January California Intercity Passenger Rail Performance February 19th, 2010
Reported by David B. Kutrosky, Managing Director, CCJPA
The Capitol Corridor January 2010 ridership showed a decline compared to January 2009 and 2008. Ridership for January 2010 was down by 8.4% primarily due to the first phase of the “tie renewal program” (January 18 - February 14, 2010) between Suisun/Fairfield and Sacramento stations. Some late-morning and mid-day trains Capitol Corridor operated on a modified schedule and a bus bridge from Sacramento to Suisun to accommodate UPRR work crews (two daily midday trains are not operating). Another reason for the lower ridership is the impact of Friday Furloughs on State Government employees for three (3) Fridays a month, which contributes to an approximate overall reduction of 5%, representing well over half of our YTD ridership decline.

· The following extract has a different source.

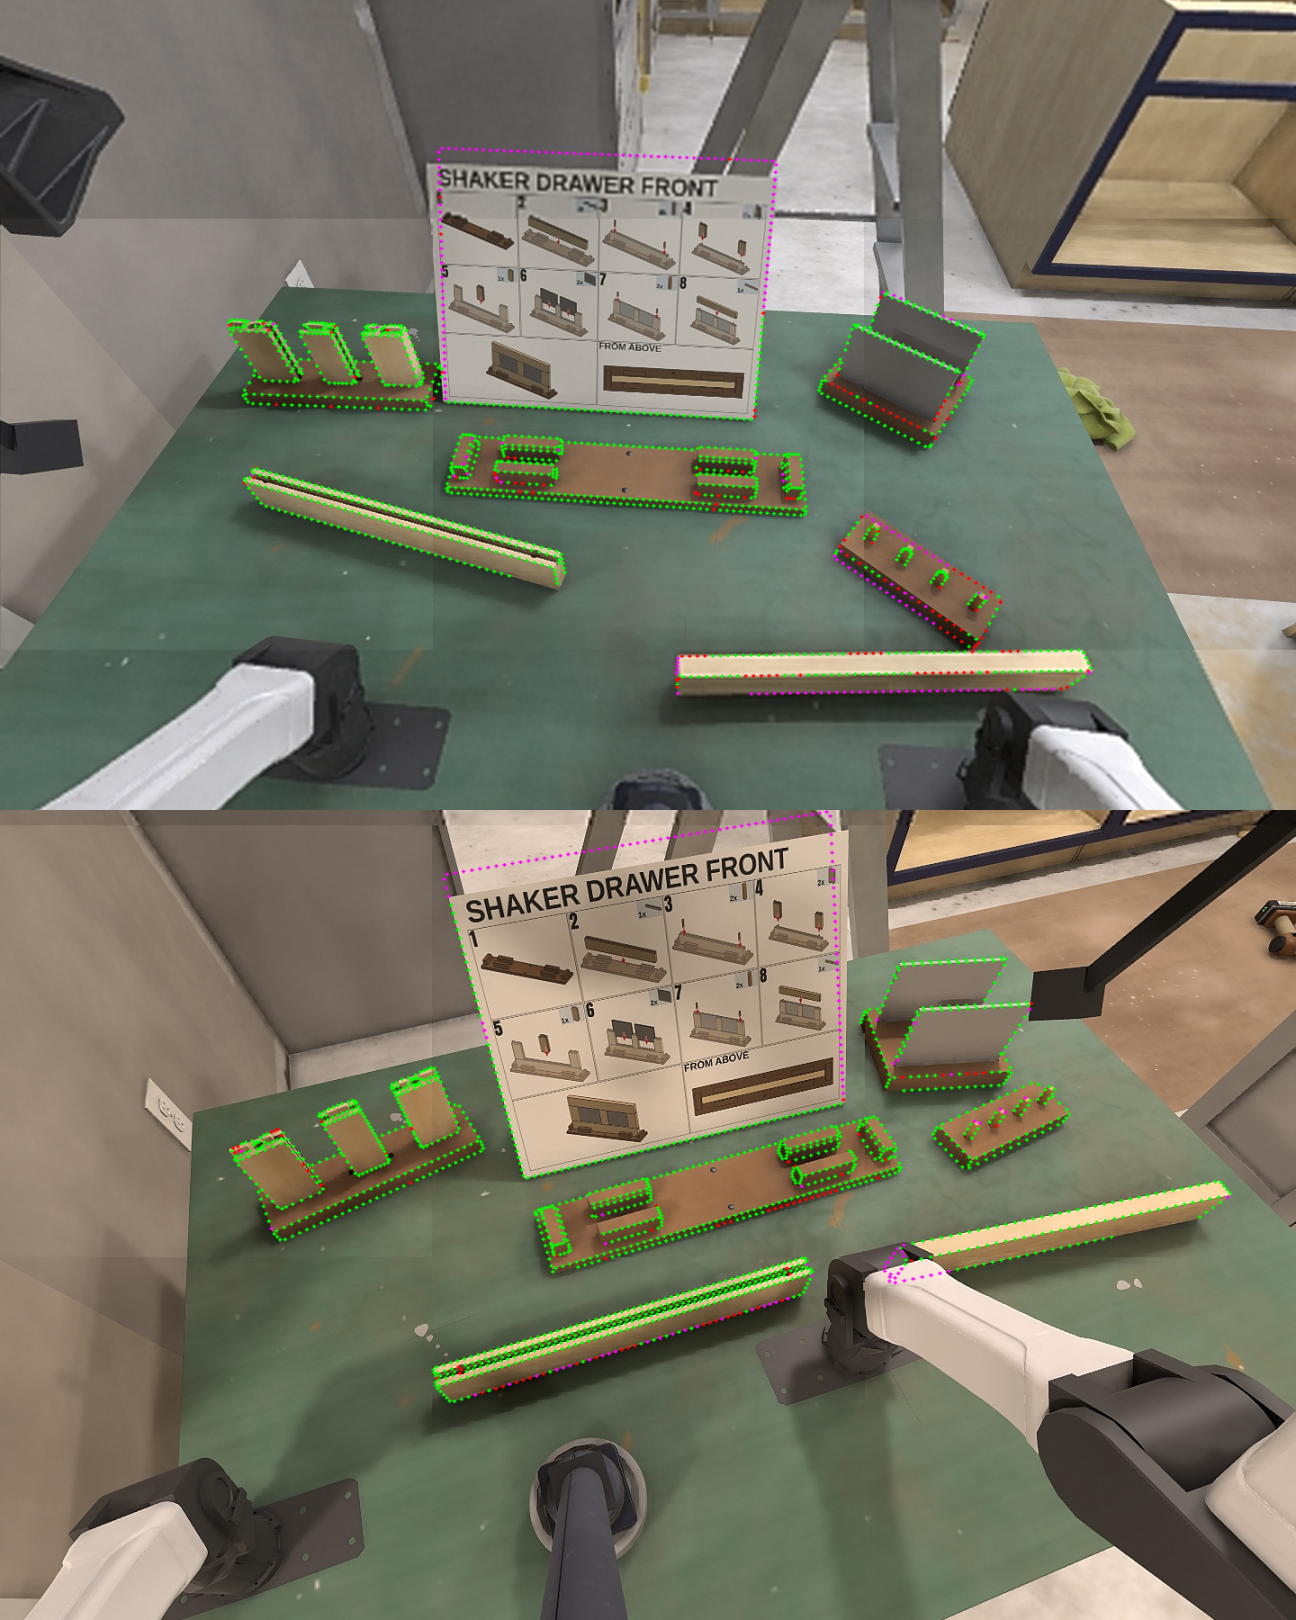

Revenues for January were below projection, although YTD revenues are 2.5% above last year. With discretionary travel being diminished due to the difficult economic conditions, we are about to embark on marketing campaigns once the tie renewal program is complete. These campaigns will target mid-day travel (discounts for school groups and seniors) and restart of the Kids Ride Free on Weekends.

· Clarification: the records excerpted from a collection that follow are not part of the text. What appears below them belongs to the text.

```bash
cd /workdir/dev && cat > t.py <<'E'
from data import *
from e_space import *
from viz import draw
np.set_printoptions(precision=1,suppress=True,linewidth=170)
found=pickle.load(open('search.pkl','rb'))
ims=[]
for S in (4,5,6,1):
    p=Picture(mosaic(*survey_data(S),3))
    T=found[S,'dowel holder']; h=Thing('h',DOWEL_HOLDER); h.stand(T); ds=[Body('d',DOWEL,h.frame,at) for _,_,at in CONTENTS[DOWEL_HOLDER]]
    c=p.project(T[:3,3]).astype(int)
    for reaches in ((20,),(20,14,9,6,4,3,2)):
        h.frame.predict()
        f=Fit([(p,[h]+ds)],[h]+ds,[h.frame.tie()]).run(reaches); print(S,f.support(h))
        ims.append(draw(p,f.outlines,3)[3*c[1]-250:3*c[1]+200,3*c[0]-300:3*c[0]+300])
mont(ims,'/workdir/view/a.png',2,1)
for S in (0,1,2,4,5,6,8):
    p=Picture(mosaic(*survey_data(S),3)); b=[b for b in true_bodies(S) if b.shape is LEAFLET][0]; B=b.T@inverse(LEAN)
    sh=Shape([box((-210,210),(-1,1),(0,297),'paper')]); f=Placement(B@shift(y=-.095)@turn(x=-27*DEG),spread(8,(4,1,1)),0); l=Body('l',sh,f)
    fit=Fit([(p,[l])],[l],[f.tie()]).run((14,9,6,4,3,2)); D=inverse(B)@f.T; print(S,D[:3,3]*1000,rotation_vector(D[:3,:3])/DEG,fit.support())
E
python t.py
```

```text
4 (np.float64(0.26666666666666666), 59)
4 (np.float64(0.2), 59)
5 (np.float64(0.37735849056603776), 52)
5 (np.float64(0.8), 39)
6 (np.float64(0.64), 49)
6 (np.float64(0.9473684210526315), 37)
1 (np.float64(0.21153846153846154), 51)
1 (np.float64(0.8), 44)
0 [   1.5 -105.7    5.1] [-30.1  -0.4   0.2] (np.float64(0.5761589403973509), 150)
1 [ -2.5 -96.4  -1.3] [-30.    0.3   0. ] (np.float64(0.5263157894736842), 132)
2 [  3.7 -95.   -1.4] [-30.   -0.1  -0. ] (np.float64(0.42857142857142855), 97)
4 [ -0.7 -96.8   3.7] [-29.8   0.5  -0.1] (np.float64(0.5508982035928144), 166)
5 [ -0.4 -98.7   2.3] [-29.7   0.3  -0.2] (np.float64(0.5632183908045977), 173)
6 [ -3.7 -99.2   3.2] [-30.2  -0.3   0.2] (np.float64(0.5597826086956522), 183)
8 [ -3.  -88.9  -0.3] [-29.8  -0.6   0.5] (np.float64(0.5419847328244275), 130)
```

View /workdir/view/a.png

In January UPRR demonstrated its strong commitment to on-time performance (OTP) for the Capitol Corridor. For most of the month, OTP was stellar even with the tie renewal program until the last two days of the month when
we had two signal outages over the weekend and two trespasser fatalities on one day which dropped the OTP to 90%. Even with this OTP for the month, YTD OTP is still 92%, making the Capitol Corridor the most reliable multi-frequency service in the Amtrak national system.

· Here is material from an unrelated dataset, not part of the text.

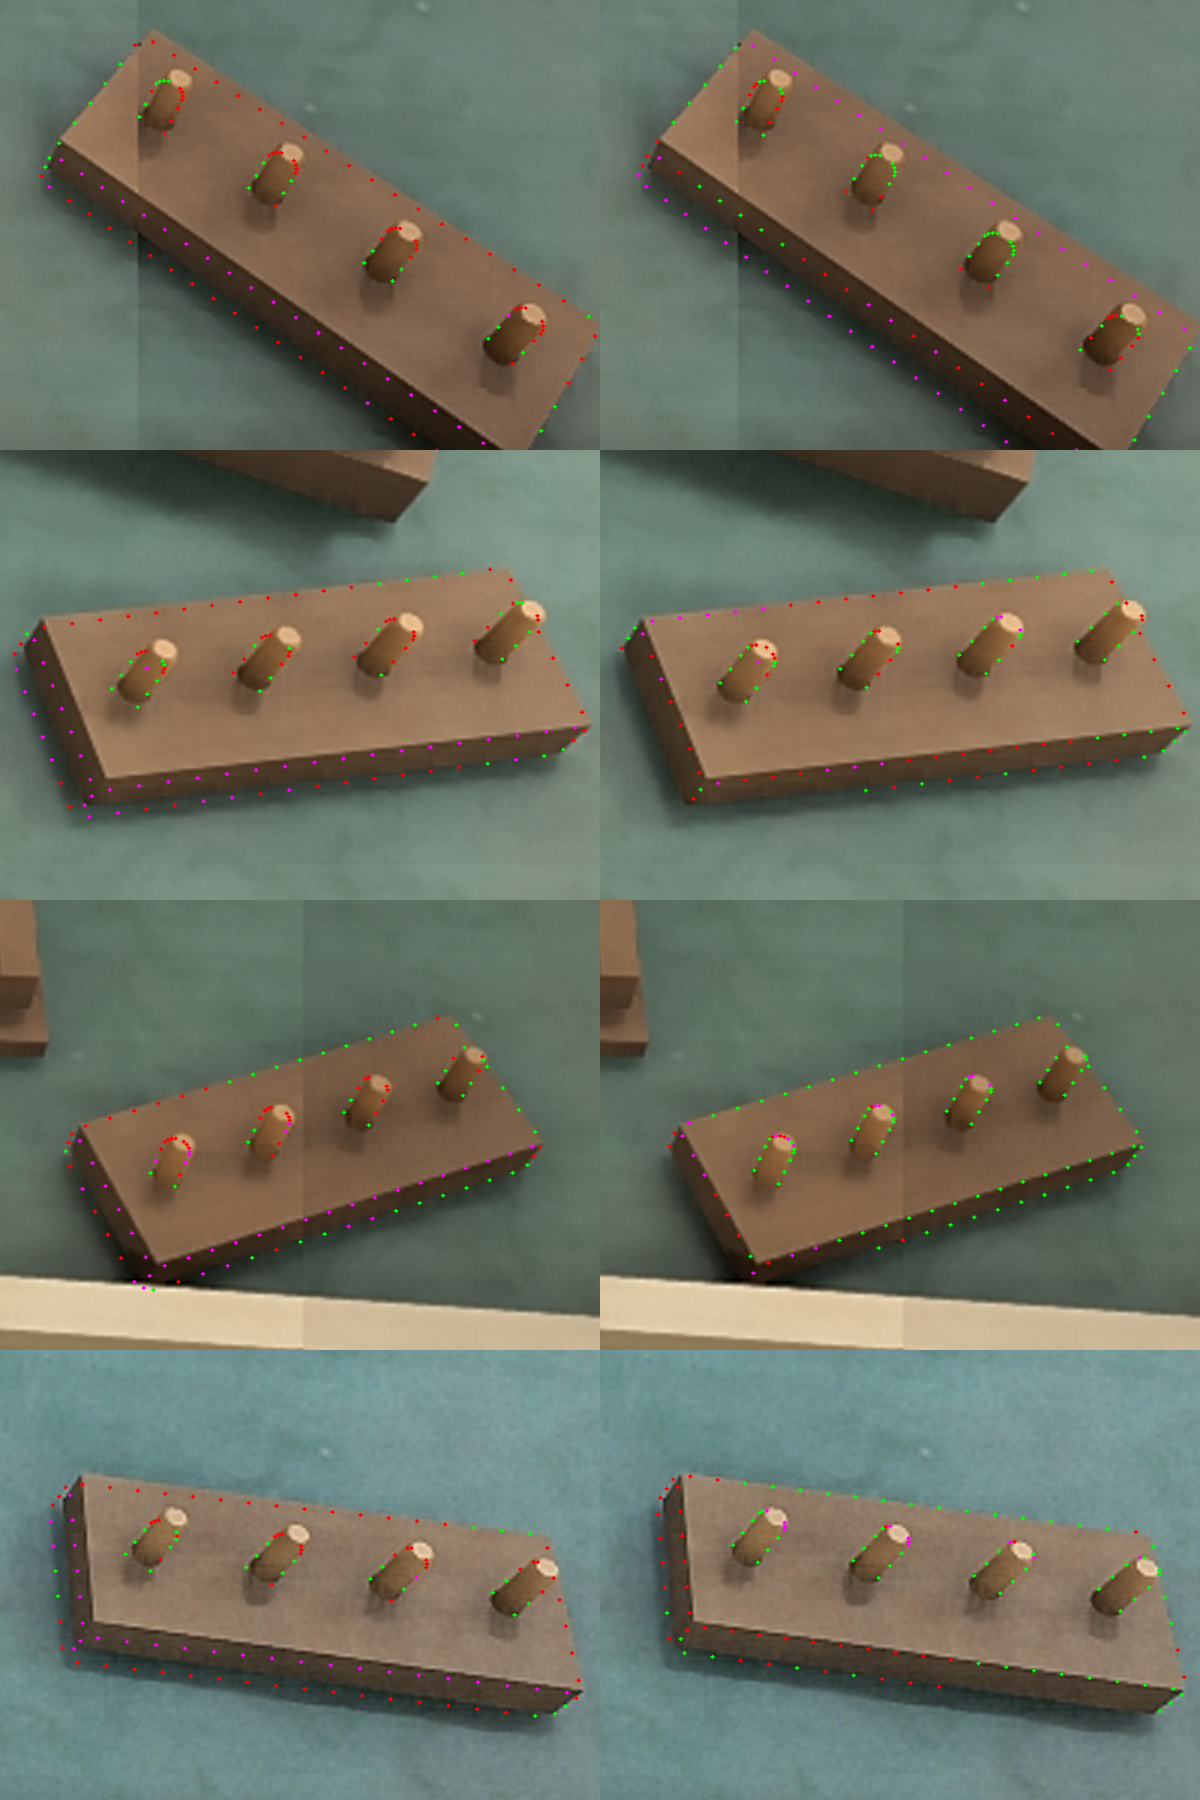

The Senate has prepared a proposal in response to the Governor’s gas tax swap in the proposed FY 2010-11 State Budget (which would eliminate the Public Transportation Account (PTA) and starting FY 2012-13 place the funding for the Capitol Corridor and other CA Intercity Passenger Rail (IPR) trains in the underfunded General Fund). The Senate’s gas tax swap proposal would retain sales tax revenues on diesel ($300M-$400M/yr) to fund local transit at 75% and IPR and other State transit obligations at 25%. Similar to the Governor’s plan, for the next two years (FY 2010-11 and FY 2011-12) the Senate would fully fund the CA IPR Program through a draw down on the accumulated PTA balance. However, starting in FY 2012-13, under the Senate’s proposal, the CA IPR Program would receive through its 25%
allocation of the diesel sales tax revenues approximately $80M/year, which represents a 40% REDUCTION IN FUNDING. This would obviously be a severe impact to the nation’s most successful State-supported IPR Program. In
fact the CA IPR Program (with its $3 billion in prior state investment) is held up as the national model. The CA IPR Program has nowhere to turn as these trains are only supported with state transit funds – no local, or regional, or federal funds support the operation of the IPR trains. With this funding potential shortfall, there would be massive service cuts /reductions as well as lost opportunities to seek FRA capital grant funds to implement service expansion projects, thereby prohibiting job creation and economic growth along the communities served by the IPR trains.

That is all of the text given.